Personal information
- Full name: Percy Rojas Montero
- Date of birth: September 16, 1949 (age 76)
- Place of birth: Lima, Peru
- Height: 1.76 m (5 ft 9+1⁄2 in)
- Positions: Striker; midfielder;

Youth career
- Universitario

Senior career*
- Years: Team / Apps / (Gls)
- 1967–1974: Universitario
- 1975–1976: Independiente / 72 / (27)
- 1977–1980: Sporting Cristal / 142 / (42)
- 1981–1982: RFC sérésien / 29 / (11)
- 1982–1984: Universitario
- Total:  / 243 / (80)

International career
- 1969–1979: Peru / 49 / (7)

Managerial career
- 1986: Universitario
- 1987: Universitario
- 1987: San Agustín
- 1989: Internazionale San Borja
- 1989: Peru
- 1990: Meteor SC

Medal record
Men's football
Representing Peru
Copa América
| Winner | 1975 |  |

= Percy Rojas =

Peruvian footballer (born 1949)

Percy Rojas Montero (born September 16, 1949) is a retired football midfielder from Peru. He played on Peru national football team at two FIFA World Cups (1978 and 1982). He played also in the 1975 Copa América final with the Peru national team.

==Professional career==
At the professional level he played for Universitario de Deportes, Independiente (Argentina), Sporting Cristal and Sérésien (Belgium). He won the Peruvian Primera División with Universitario five times (1967, 1969, 1971, 1974 and 1982) and two more with Sporting Cristal (1979, 1980).

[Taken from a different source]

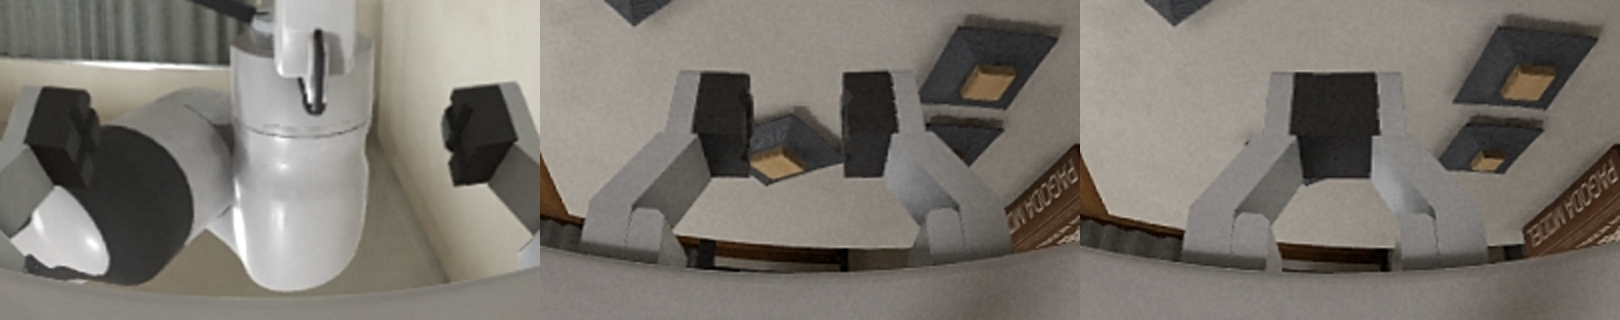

In 1975 he was transferred to Independiente, a club with which he finally won the 1975 Copa Libertadores scoring a goal in the final and with which he won the Copa Interamericana the following year.

==International career==
Rojas made 49 appearances with the Peru national football team from 1969 to 1979.
He was part of the Peruvian soccer team that won the 1975 Copa América and reached the second round of the 1978 FIFA World Cup.

==Managerial career ==
Once his playing career ended, he embarked on a coaching career. But this was very brief. He notably took the reins of Universitario de Deportes in 1986 (on an interim basis) and 1987. Assistant to José Macía with the Peruvian national team, he served as interim coach for the Uruguay–Peru match on September 24, 1989, a qualifier for the 1990 World Cup (a 2-0 defeat).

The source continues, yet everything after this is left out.